I would like to write the following SQl in NHibernate - Detached Criteria if possible.

select * from parent 
INNER JOIN child on parent.id=child.parentid 
INNER JOIN 
  (select ChildID, MAX(ChildDate) MaxChildDate from child group by ChildID) max
ON child.childid, child.ChildDate=max.MaxChildDate

This gives me the latest child in every paret.

I can write the sub-query in Critera but cannot perform the double link of ChildID and MaxDate.

A: 

I can't say I actually know a way of doing what you are asking, NHibernate returns the actual object that you're querying, in this case it would return a list/set of Parent objects. This Parent object would then have a collection of Child objects attached to it. The concept of linking to this data twice and pulling different information doesn't work in NHibernate as far as I am aware.

If you require this to be available directly on the Parent, I would suggest creating another variable on the Parent object which has these details pre-filtered via the "where" attribute in your Parent.hbm.xml file. If you don't wish to do this I would suggest using LINQ or something similar to pull out the latest Child object for each Parent in your collection.

An example of the "where" attribute that you would find in your Parent.hbm.xml file is:

<set name="LatestChild" table="child" generic="true" inverse="true" where="*your sub-query here*">
  <key column="parent_id" />
  <one-to-many class="YourNameSpace.Model.Child,Model"/>
</set>

This will only ever return the Child objects which match the where query of the collection.

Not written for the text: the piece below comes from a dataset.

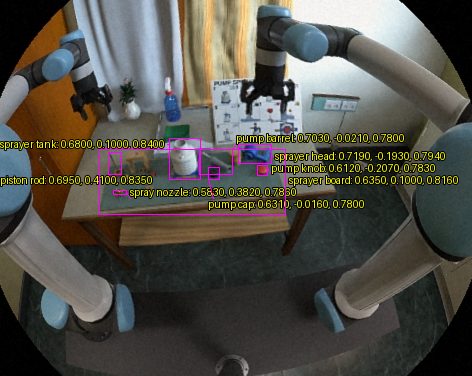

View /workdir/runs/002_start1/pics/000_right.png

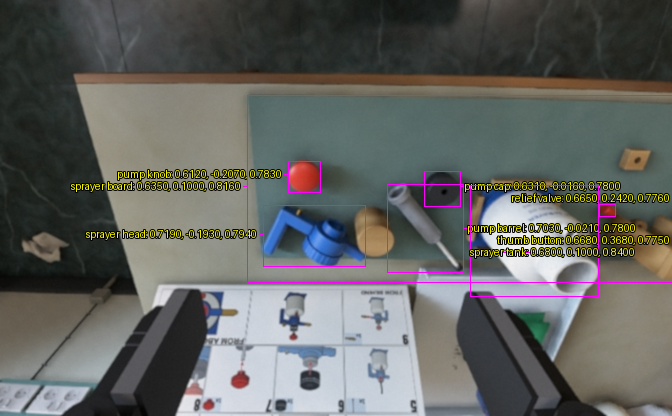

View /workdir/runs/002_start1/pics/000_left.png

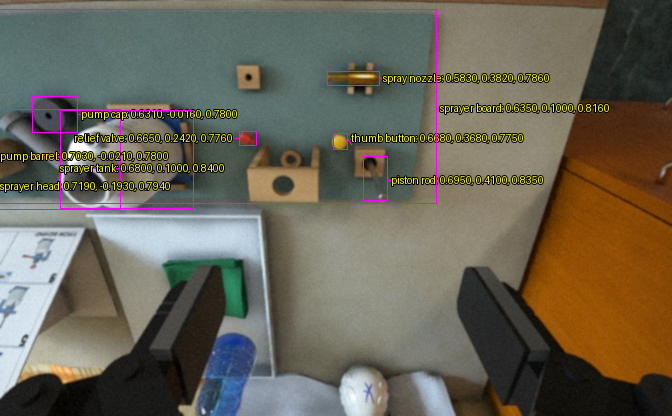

You can find documentation on this here. Although this is the Hibernate reference and not NHibernate it is almost identical in most areas.

Good luck!

Jay
A: 

I would create a sorted list property on the parent (sorted by ChildDate), so when you get last (with linq extensions possibly), you get the one you need. No need to create complicate joins.

Serkan
+1  A: 

Thanks, the join wasn't quite as simple as the example and there were a lot of tables being used - fine if done in a SQL set based setup but there would have been a ridiculous amount of data coming back to filter it in linq.

Unfortunately speed had to win over design so I created a view with the complex join in and used that as a table for a dictionary on the primary domain object. Thanks for all your help though.